I found McWhorter's prose a delight to read. The blurb from the New Yorker review on the back cover refers to his "intelligent breeziness" - surely a compliment we can all aspire to. McWhorter also does a fine job of deploying pop culture references. I laughed aloud on numerous occasions.

Finally, the most astounding thing about this book in this age of polarization and cancel culture is McWhorter's generosity of spirit. He assumes his reader is intelligent, reasonable, interested in learning and, perhaps, in being persuaded to change their mind, and proceeds accordingly. Amazing.

Highly recommended.

I ordered this from the soon-to-reopen-for-browsing Seminary Co-op Bookstore. You can too.

Sunday, June 6, 2021

Nostalgic for 2020?

I'm not nostalgic for 2020. Probably you, dear reader, are not either. But the Apple Store seems to think its customers are, as not only is the one near us still demanding masks and distancing for all, even those long past their second shot, but our staff person made a big show of taking out little wipes and sterilizing my daughter's iphone before he would look at it. Really? Really? 

Thursday, June 3, 2021

Book: The Lost Books of Jane Austen, by Janine Barchas

Barchas, Janine. 2019. The Lost Books of Jane Austen. Johns Hopkins University Press.

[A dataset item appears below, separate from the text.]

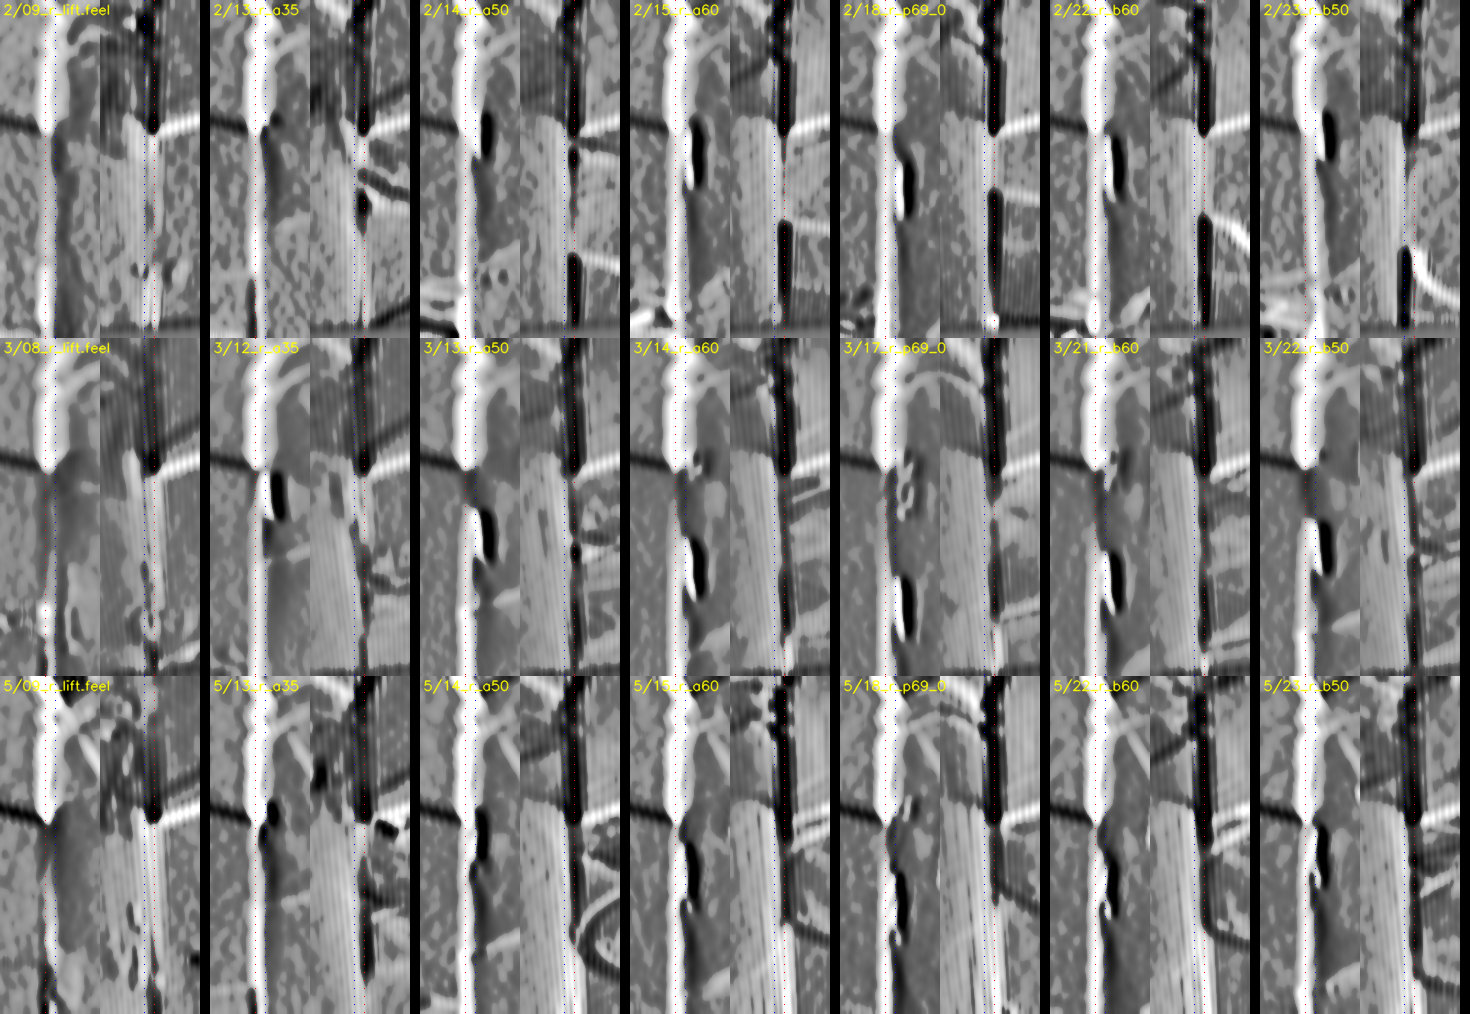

The title suggests the discovery of heretofore undiscovered Jane Austen manuscripts, but, alas, such is not the case. Instead, the author, an English professor at the University of Texas, concerns herself with lost editions of Jane Austen's familiar books. The missing editions are the cheap ones, which academic bibliographers often ignore in their lists. Barchas finds these cheap editions interesting because of what they tell, via their covers, their prices, and their marketing, about who was reading Jane Austen over time and across space, and about how they were thinking of her as an author. Along the way, the reader learns a great deal about how publishing worked in the 1800s and early 1900s. I had no idea, for example, that a given set of typeset plates might be used to create multiple editions of a book by different publishers over a period of decades. The reader also learns some fun bits of cultural history, including about book prizes, the Pleasant Sunday Afternoon Society, and obsessive Janeites. Finally, this is a physically beautiful book from the Johns Hopkins University Press, chock full of full-color illustrations of Jane Austen book covers.

Recommended for those of a bookish turn.

Book page at JHU Press.

Mask etiquette memories

 

Yesterday was "mask freedom day" in Dane County and on campus at UW-Madison and most of the mask-related signs had already been taken down by the time I got in to work. But this one remained for me to claim as a COVID memento.